To illustrate a crude simulation of the math, let us assume that in the Flathead Reservation, 35% of Democratic voters are white and 65% are Native. On the other 6 reservations, we will assume splits of 1% and 99% respectively. Using the voting-age population statistics, we find the following numbers.

In total, this adds up to an upper bound of roughly 14,000 votes that the Democrats can net from Native reservations that they do not currently have. Obviously, reservation voters are not monolithically Democratic, and many low-propensity voters may be Republican-leaning. But here is a table of the votes that would be netted to the Democrats at different partisan splits, along with the percentage that this vote margin would shave off from the actual results of the 2020 Senate race, which was decided by 61,000 votes.

Using very conservative assumptions, it is likely that extra Native turnout could boost Democrats statewide by up to 2 percent, with an absolute theoretical maximum of around 2.5%. This is a full quarter of the statewide margin in the 2020 Senate race – certainly not nothing.
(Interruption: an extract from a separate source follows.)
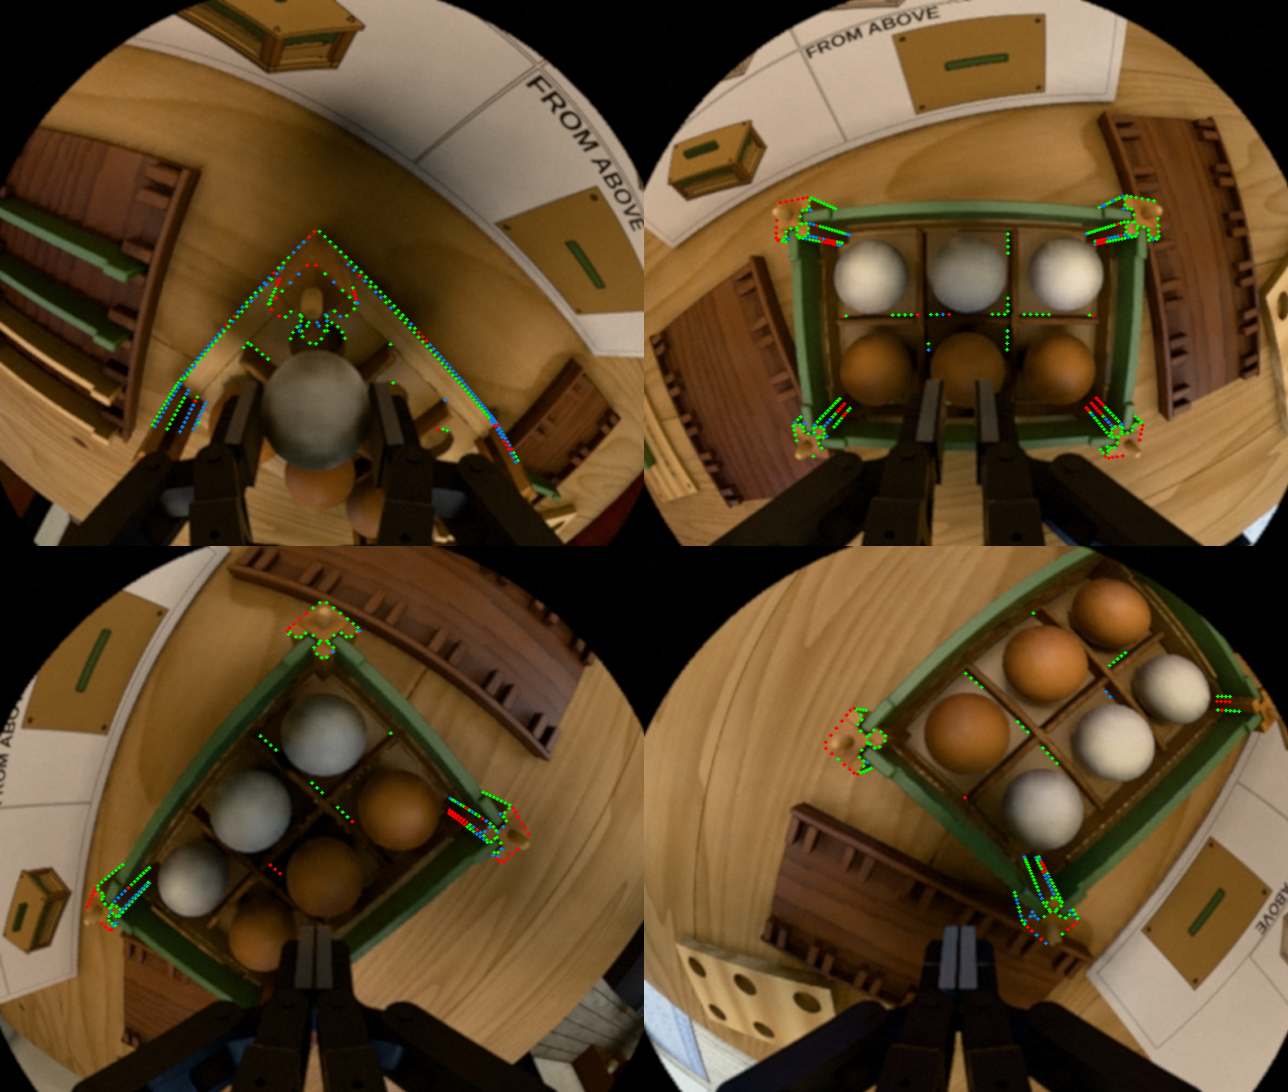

At a congressional district level, given that the reservations are roughly evenly distributed between districts 1 and 2, this boost should not be concentrated in a particular district assuming equal efforts in all areas.
Some caveats must be declared. First, racial polarization is a well-observed phenomenon near Native reservations, but there are Native Republicans and white Democrats in these areas. Second, observing polarization in quantifiable detail is made exceedingly difficult due to the relative dearth of precincts inside each reservation, as well as the latent turnout variations.
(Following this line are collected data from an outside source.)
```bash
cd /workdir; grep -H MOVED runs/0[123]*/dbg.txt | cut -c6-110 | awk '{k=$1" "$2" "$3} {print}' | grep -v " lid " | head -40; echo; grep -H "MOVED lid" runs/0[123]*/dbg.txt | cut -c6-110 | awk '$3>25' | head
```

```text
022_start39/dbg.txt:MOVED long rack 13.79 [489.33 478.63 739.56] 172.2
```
In addition, the Montana Democratic coalition is reliant on more than *just* Native turnout in reservations. But Native reservations do pack a punch — while Ryan Zinke’s 3.3% win in MT-01 pictured below is outside the margin where Native turnout could have decisively changed the outcome, stronger outreach by Monica Tranel could have made it far closer, similar to the Colorado 3rd race further south along the Continental Divide.
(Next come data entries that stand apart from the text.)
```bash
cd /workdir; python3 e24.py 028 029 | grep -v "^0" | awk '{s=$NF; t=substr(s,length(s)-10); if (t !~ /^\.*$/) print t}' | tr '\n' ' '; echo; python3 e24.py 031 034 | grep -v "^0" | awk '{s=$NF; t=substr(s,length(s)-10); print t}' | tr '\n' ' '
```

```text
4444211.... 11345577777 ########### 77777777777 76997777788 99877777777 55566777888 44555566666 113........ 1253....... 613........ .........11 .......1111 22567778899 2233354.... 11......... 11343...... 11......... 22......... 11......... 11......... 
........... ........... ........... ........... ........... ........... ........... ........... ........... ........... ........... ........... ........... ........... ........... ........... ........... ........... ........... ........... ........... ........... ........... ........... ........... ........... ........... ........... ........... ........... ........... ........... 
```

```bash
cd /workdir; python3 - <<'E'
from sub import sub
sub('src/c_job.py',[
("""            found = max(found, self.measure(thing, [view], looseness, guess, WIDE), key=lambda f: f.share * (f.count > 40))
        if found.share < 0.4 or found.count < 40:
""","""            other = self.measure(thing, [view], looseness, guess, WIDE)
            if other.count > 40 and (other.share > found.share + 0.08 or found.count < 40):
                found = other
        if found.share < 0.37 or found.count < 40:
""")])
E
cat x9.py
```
In conclusion — Native voters are a varied and diverse linchpin of the Democratic coalition in Montana. As 6.6% of the state, their votes are crucial. For Jon Tester to win in 2024, he has to maintain crossover Republican support from rural whites in enough magnitude — but if he can do enough of that, a strong operation in Indian Country may come through to pull him over the line. Democrats have their work cut out for them walking the red-state tightrope, but as an 18-year incumbent with strong established relationships all over the Treasure State, he might be the one to pull it off.